Майкл снимал свои идеально чистые сапоги у задней двери. На них не было ни единого пятнышка.
— Нас ведь ты не ненавидишь, — не унималась Хелен. — Но мы не получаем вкусного печенья. И ты ненавидишь Майкла, — последние слова были произнесены очень громко в сторону двери, — но он получает дивное печенье. — Она мило улыбнулась Майклу, когда он при-хромал в кухню, держась за спину, будто надорвал ее на непосильной работе в нашем саду.
— Добрый вечер, — проворчал он, подозрительно взглядывая на меня: он явно решил, что о нем говорила я. Никто не может заподозрить Хелен, ведь у нее такое невинное, ангельское личико.

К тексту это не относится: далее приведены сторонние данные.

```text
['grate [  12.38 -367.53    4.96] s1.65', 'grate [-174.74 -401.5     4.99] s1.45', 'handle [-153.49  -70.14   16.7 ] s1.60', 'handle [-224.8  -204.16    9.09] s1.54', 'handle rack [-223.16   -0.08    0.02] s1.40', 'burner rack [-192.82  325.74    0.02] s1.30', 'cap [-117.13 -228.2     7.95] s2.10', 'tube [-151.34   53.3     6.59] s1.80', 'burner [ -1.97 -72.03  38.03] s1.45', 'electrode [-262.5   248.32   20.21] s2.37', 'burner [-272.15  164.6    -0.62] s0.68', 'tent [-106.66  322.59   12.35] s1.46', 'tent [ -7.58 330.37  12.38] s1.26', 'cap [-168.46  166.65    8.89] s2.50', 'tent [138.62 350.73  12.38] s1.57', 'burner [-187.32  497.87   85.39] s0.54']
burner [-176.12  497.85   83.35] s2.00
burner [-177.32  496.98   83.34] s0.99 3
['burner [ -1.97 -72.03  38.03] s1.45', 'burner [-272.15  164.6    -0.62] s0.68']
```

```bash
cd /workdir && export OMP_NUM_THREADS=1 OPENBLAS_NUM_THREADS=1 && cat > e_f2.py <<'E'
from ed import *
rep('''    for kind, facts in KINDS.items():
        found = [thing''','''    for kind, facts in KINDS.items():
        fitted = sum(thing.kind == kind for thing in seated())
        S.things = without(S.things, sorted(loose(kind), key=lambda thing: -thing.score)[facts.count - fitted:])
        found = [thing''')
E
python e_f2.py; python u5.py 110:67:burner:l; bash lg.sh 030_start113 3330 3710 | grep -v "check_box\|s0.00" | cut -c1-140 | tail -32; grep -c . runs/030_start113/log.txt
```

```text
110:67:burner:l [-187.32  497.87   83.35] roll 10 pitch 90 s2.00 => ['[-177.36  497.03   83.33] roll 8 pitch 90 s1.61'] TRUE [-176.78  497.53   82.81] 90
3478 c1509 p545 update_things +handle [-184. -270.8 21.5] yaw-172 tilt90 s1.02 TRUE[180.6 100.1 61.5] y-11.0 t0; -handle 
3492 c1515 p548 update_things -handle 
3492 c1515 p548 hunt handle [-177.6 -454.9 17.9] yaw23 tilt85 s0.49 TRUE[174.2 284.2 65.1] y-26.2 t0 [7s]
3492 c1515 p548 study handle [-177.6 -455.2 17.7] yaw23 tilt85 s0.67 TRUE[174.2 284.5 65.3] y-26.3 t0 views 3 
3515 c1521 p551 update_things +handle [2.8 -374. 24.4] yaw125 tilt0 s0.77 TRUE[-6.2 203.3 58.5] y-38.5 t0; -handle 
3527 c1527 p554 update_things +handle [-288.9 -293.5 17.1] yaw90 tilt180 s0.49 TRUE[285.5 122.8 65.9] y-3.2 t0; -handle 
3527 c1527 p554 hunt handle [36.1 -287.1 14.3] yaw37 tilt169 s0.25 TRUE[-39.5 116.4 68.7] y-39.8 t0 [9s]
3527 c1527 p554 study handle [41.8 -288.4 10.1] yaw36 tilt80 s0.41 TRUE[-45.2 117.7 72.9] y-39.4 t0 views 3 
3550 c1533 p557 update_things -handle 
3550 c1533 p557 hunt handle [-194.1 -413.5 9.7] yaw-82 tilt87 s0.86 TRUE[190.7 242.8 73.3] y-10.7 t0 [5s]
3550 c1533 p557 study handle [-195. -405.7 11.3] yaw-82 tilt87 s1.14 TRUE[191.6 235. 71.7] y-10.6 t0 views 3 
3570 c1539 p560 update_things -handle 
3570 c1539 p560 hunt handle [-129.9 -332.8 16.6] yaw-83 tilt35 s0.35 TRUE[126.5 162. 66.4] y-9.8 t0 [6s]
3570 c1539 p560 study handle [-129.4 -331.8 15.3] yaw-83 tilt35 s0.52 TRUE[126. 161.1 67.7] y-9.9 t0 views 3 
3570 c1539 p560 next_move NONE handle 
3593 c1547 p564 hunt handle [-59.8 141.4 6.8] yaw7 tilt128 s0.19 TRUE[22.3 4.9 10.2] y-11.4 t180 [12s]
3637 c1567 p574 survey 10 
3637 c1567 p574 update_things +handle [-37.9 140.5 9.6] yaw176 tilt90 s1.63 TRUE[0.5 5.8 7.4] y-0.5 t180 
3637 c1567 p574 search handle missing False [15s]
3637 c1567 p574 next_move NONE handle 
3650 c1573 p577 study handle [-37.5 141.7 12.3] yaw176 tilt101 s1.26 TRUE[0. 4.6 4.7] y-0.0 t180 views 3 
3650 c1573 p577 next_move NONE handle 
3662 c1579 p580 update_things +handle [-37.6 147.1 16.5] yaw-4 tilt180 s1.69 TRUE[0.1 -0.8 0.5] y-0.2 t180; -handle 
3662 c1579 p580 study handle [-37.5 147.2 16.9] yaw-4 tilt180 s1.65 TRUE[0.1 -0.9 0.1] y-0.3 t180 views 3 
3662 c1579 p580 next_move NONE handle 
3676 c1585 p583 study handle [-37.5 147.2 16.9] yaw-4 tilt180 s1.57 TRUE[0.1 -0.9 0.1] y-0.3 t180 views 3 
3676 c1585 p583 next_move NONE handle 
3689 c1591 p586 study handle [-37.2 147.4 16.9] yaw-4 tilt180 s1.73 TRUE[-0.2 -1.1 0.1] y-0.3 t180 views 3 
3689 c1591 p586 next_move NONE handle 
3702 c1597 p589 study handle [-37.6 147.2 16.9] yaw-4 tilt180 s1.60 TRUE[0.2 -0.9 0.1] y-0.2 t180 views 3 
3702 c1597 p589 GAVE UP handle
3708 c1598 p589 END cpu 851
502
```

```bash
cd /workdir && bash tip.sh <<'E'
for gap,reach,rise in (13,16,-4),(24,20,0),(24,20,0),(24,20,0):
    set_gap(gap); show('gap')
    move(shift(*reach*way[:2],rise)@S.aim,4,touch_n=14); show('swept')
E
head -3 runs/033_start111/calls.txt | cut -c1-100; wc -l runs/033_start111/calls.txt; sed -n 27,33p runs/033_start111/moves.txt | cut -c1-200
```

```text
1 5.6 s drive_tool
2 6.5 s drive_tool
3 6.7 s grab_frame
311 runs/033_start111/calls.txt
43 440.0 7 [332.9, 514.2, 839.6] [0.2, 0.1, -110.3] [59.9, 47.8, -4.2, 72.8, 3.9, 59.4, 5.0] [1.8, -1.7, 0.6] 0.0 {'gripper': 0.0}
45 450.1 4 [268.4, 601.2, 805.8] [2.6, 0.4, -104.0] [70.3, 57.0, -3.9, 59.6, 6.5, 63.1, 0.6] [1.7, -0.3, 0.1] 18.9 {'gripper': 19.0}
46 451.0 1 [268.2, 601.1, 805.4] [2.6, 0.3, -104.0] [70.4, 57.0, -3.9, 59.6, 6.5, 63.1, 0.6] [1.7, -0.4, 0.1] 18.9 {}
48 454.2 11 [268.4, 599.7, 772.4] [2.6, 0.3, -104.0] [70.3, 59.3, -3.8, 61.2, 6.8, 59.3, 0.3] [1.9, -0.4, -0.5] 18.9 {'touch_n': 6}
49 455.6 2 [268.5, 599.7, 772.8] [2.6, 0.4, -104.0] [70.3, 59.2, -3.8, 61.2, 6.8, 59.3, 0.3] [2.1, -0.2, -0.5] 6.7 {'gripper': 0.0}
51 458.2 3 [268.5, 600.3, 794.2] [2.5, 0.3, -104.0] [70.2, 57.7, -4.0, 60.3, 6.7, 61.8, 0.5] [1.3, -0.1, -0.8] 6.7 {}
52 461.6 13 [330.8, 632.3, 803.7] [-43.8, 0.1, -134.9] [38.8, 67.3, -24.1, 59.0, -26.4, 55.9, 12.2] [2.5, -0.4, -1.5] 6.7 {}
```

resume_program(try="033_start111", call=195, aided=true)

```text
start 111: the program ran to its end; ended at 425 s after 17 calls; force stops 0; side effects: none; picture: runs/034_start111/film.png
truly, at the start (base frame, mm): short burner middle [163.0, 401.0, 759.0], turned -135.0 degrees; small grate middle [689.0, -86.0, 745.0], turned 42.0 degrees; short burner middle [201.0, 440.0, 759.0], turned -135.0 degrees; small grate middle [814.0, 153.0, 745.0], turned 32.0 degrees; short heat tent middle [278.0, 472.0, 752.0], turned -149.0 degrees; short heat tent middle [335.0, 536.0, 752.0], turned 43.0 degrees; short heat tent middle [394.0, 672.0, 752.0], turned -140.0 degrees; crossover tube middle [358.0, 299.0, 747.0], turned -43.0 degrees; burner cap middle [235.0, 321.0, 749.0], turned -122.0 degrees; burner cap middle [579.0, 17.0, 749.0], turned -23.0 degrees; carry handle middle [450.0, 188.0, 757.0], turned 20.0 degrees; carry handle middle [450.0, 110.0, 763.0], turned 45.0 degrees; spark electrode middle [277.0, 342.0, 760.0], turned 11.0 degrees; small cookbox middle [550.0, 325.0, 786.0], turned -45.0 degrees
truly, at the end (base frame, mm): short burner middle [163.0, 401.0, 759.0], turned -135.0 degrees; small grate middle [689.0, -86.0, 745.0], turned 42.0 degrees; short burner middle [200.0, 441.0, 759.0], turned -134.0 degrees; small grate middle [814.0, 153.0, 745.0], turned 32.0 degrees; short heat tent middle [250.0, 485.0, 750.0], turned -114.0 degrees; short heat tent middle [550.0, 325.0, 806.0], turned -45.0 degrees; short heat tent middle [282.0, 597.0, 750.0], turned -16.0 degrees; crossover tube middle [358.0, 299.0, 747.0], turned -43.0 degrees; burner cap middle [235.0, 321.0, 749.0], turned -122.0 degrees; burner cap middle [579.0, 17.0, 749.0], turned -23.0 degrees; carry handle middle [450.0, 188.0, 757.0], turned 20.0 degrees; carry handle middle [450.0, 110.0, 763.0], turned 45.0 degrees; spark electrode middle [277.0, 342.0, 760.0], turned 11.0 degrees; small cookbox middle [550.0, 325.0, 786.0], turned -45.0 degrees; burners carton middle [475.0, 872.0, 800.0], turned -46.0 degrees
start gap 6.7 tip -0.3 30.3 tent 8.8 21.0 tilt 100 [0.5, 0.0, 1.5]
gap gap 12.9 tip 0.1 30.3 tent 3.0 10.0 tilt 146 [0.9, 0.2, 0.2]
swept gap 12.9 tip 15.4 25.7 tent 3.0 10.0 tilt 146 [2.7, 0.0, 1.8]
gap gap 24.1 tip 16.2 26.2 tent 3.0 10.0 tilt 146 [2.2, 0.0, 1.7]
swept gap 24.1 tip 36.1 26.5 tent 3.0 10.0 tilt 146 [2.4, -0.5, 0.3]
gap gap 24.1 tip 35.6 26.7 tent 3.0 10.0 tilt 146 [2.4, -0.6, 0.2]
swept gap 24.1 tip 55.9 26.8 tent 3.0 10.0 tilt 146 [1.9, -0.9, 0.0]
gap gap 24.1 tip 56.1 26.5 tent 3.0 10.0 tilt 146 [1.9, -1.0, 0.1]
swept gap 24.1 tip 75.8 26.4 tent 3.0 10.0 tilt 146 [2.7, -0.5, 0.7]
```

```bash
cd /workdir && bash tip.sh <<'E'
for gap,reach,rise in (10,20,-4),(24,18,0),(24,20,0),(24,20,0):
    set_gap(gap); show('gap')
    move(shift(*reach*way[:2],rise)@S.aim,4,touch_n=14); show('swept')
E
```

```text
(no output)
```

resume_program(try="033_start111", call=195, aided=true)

— Налить вам чай? — спросила мама.
Позже, уже совсем вечером, я слышала, как родители спорили на кухне.
— Джек, ты должен что-то ему сказать!
— Слушай, Мэри, я сам подстригу траву.
— Нет, Джек, мы ему за это платим. Он должен выполнять свою работу. А то забивает мне голову всякой ерундой. Считает меня за дуру.
— Ладно, ладно, я с ним поговорю!
— Может, вообще все заасфальтировать? Тогда можно будет его уволить.
Но папа так и не поговорил с Майклом. И я точно знаю, что он сам стриг траву в тот день, когда мама поехала навестить тетю Китти, а потом соврал маме, что это сделал Майкл. А Хелен взяла за моду время от времени спрашивать маму, не будет ли она покупать ей сдобное печенье, если она даст слово никогда не стричь траву.